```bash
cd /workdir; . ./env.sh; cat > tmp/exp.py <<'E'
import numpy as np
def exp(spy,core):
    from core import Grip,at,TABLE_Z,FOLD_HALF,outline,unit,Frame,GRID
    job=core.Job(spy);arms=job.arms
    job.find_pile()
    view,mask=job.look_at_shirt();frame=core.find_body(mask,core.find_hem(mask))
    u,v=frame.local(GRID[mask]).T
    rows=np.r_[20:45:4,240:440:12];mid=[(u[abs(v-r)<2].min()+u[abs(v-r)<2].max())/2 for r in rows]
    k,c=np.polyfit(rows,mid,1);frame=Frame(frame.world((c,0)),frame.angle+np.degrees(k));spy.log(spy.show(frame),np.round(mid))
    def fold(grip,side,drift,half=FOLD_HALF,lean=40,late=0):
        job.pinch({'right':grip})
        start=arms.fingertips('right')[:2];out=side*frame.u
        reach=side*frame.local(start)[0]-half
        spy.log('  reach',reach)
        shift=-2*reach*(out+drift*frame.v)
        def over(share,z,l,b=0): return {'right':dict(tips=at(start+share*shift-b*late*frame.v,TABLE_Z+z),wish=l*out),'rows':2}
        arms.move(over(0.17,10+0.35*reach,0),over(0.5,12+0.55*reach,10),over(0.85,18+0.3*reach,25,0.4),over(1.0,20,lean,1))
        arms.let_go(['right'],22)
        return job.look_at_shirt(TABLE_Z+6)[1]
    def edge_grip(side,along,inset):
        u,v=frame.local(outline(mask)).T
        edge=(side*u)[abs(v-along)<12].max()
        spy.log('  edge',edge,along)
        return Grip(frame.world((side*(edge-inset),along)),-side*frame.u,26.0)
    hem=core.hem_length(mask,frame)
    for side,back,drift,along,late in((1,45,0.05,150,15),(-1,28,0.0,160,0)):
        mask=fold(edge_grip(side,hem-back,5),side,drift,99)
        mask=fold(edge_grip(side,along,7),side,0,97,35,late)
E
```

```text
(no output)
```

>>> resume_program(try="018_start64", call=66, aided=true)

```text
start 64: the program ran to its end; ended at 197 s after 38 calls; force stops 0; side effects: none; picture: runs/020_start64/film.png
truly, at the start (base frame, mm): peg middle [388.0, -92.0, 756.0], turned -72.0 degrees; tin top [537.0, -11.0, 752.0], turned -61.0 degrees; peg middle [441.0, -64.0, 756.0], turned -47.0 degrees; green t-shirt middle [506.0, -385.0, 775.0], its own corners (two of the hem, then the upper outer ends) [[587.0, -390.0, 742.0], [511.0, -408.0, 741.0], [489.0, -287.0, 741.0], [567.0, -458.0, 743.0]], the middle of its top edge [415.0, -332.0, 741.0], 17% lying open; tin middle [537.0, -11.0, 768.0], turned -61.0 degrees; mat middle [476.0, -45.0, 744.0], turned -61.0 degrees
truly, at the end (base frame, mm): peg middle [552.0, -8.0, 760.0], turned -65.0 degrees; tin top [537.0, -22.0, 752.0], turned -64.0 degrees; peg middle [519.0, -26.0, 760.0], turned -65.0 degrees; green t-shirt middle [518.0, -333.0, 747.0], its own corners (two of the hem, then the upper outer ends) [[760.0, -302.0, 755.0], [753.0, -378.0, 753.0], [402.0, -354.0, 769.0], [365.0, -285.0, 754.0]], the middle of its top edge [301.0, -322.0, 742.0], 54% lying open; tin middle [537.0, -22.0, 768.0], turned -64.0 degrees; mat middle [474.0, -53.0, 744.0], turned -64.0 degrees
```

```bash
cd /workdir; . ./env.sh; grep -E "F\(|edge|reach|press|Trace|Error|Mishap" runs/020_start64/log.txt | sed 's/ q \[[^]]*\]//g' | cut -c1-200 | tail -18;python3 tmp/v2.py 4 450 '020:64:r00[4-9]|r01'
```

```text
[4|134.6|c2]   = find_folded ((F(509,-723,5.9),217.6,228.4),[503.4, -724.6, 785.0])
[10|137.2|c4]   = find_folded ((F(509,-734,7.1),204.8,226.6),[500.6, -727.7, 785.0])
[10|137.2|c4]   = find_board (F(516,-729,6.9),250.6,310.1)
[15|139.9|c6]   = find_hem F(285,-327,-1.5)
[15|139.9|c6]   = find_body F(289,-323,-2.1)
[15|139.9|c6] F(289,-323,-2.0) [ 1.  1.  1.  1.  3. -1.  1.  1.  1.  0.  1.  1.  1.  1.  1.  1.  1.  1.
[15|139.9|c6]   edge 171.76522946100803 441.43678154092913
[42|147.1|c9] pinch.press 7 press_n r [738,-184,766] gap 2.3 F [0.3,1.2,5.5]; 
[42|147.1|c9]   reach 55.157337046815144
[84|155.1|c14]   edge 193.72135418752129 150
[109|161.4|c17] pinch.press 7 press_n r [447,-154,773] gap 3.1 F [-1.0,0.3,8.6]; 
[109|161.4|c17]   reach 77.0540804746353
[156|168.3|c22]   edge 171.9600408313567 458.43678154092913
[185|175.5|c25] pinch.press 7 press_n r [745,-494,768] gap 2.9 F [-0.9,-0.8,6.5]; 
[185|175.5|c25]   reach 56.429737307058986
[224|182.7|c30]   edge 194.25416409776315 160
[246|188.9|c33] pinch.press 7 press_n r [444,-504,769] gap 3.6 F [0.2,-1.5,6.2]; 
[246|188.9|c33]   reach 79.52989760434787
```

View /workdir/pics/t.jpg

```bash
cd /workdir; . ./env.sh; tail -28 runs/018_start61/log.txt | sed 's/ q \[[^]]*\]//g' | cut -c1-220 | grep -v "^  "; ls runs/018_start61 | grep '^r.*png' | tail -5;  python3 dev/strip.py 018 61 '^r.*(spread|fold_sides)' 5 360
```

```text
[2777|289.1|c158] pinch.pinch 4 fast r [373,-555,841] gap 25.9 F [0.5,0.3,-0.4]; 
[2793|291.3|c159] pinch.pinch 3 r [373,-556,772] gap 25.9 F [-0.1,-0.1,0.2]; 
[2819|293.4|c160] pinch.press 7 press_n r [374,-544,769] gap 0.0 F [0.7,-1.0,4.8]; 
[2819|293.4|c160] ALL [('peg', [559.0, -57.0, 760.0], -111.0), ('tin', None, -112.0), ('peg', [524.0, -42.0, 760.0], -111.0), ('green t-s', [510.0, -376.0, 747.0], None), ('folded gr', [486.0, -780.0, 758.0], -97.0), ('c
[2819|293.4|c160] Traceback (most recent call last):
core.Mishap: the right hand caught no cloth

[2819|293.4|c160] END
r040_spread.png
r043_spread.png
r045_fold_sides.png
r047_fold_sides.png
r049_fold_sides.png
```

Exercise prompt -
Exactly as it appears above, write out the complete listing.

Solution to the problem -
```bash
cd /workdir; . ./env.sh; cat > tmp/exp.py <<'E'
import numpy as np
def exp(spy,core):
    from core import Grip,at,TABLE_Z,FOLD_HALF,outline,unit,Frame,GRID
    job=core.Job(spy);arms=job.arms
    job.find_pile()
    view,mask=job.look_at_shirt();frame=core.find_body(mask,core.find_hem(mask))
    u,v=frame.local(GRID[mask]).T
    rows=np.r_[20:45:4,240:440:12];mid=[(u[abs(v-r)<2].min()+u[abs(v-r)<2].max())/2 for r in rows]
    k,c=np.polyfit(rows,mid,1);frame=Frame(frame.world((c,0)),frame.angle+np.degrees(k));spy.log(spy.show(frame),np.round(mid))
    def fold(grip,side,drift,half=FOLD_HALF,lean=40,late=0):
        job.pinch({'right':grip})
        start=arms.fingertips('right')[:2];out=side*frame.u
        reach=side*frame.local(start)[0]-half
        spy.log('  reach',reach)
        shift=-2*reach*(out+drift*frame.v)
        def over(share,z,l,b=0): return {'right':dict(tips=at(start+share*shift-b*late*frame.v,TABLE_Z+z),wish=l*out),'rows':2}
        arms.move(over(0.17,10+0.35*reach,0),over(0.5,12+0.55*reach,10),over(0.85,18+0.3*reach,25,0.4),over(1.0,20,lean,1))
        arms.let_go(['right'],22)
        return job.look_at_shirt(TABLE_Z+6)[1]
    def edge_grip(side,along,inset):
        u,v=frame.local(outline(mask)).T
        edge=(side*u)[abs(v-along)<12].max()
        spy.log('  edge',edge,along)
        return Grip(frame.world((side*(edge-inset),along)),-side*frame.u,26.0)
    hem=core.hem_length(mask,frame)
    for side,back,drift,along,late in((1,45,0.05,150,15),(-1,28,0.0,160,0)):
        mask=fold(edge_grip(side,hem-back,5),side,drift,99)
        mask=fold(edge_grip(side,along,7),side,0,97,35,late)
E
```

```text
(no output)
```

>>> resume_program(try="018_start64", call=66, aided=true)

```text
start 64: the program ran to its end; ended at 197 s after 38 calls; force stops 0; side effects: none; picture: runs/020_start64/film.png
truly, at the start (base frame, mm): peg middle [388.0, -92.0, 756.0], turned -72.0 degrees; tin top [537.0, -11.0, 752.0], turned -61.0 degrees; peg middle [441.0, -64.0, 756.0], turned -47.0 degrees; green t-shirt middle [506.0, -385.0, 775.0], its own corners (two of the hem, then the upper outer ends) [[587.0, -390.0, 742.0], [511.0, -408.0, 741.0], [489.0, -287.0, 741.0], [567.0, -458.0, 743.0]], the middle of its top edge [415.0, -332.0, 741.0], 17% lying open; tin middle [537.0, -11.0, 768.0], turned -61.0 degrees; mat middle [476.0, -45.0, 744.0], turned -61.0 degrees
truly, at the end (base frame, mm): peg middle [552.0, -8.0, 760.0], turned -65.0 degrees; tin top [537.0, -22.0, 752.0], turned -64.0 degrees; peg middle [519.0, -26.0, 760.0], turned -65.0 degrees; green t-shirt middle [518.0, -333.0, 747.0], its own corners (two of the hem, then the upper outer ends) [[760.0, -302.0, 755.0], [753.0, -378.0, 753.0], [402.0, -354.0, 769.0], [365.0, -285.0, 754.0]], the middle of its top edge [301.0, -322.0, 742.0], 54% lying open; tin middle [537.0, -22.0, 768.0], turned -64.0 degrees; mat middle [474.0, -53.0, 744.0], turned -64.0 degrees
```

```bash
cd /workdir; . ./env.sh; grep -E "F\(|edge|reach|press|Trace|Error|Mishap" runs/020_start64/log.txt | sed 's/ q \[[^]]*\]//g' | cut -c1-200 | tail -18;python3 tmp/v2.py 4 450 '020:64:r00[4-9]|r01'
```

```text
[4|134.6|c2]   = find_folded ((F(509,-723,5.9),217.6,228.4),[503.4, -724.6, 785.0])
[10|137.2|c4]   = find_folded ((F(509,-734,7.1),204.8,226.6),[500.6, -727.7, 785.0])
[10|137.2|c4]   = find_board (F(516,-729,6.9),250.6,310.1)
[15|139.9|c6]   = find_hem F(285,-327,-1.5)
[15|139.9|c6]   = find_body F(289,-323,-2.1)
[15|139.9|c6] F(289,-323,-2.0) [ 1.  1.  1.  1.  3. -1.  1.  1.  1.  0.  1.  1.  1.  1.  1.  1.  1.  1.
[15|139.9|c6]   edge 171.76522946100803 441.43678154092913
[42|147.1|c9] pinch.press 7 press_n r [738,-184,766] gap 2.3 F [0.3,1.2,5.5]; 
[42|147.1|c9]   reach 55.157337046815144
[84|155.1|c14]   edge 193.72135418752129 150
[109|161.4|c17] pinch.press 7 press_n r [447,-154,773] gap 3.1 F [-1.0,0.3,8.6]; 
[109|161.4|c17]   reach 77.0540804746353
[156|168.3|c22]   edge 171.9600408313567 458.43678154092913
[185|175.5|c25] pinch.press 7 press_n r [745,-494,768] gap 2.9 F [-0.9,-0.8,6.5]; 
[185|175.5|c25]   reach 56.429737307058986
[224|182.7|c30]   edge 194.25416409776315 160
[246|188.9|c33] pinch.press 7 press_n r [444,-504,769] gap 3.6 F [0.2,-1.5,6.2]; 
[246|188.9|c33]   reach 79.52989760434787
```

View /workdir/pics/t.jpg

```bash
cd /workdir; . ./env.sh; tail -28 runs/018_start61/log.txt | sed 's/ q \[[^]]*\]//g' | cut -c1-220 | grep -v "^  "; ls runs/018_start61 | grep '^r.*png' | tail -5;  python3 dev/strip.py 018 61 '^r.*(spread|fold_sides)' 5 360
```

```text
[2777|289.1|c158] pinch.pinch 4 fast r [373,-555,841] gap 25.9 F [0.5,0.3,-0.4]; 
[2793|291.3|c159] pinch.pinch 3 r [373,-556,772] gap 25.9 F [-0.1,-0.1,0.2]; 
[2819|293.4|c160] pinch.press 7 press_n r [374,-544,769] gap 0.0 F [0.7,-1.0,4.8]; 
[2819|293.4|c160] ALL [('peg', [559.0, -57.0, 760.0], -111.0), ('tin', None, -112.0), ('peg', [524.0, -42.0, 760.0], -111.0), ('green t-s', [510.0, -376.0, 747.0], None), ('folded gr', [486.0, -780.0, 758.0], -97.0), ('c
[2819|293.4|c160] Traceback (most recent call last):
core.Mishap: the right hand caught no cloth

[2819|293.4|c160] END
r040_spread.png
r043_spread.png
r045_fold_sides.png
r047_fold_sides.png
r049_fold_sides.png
```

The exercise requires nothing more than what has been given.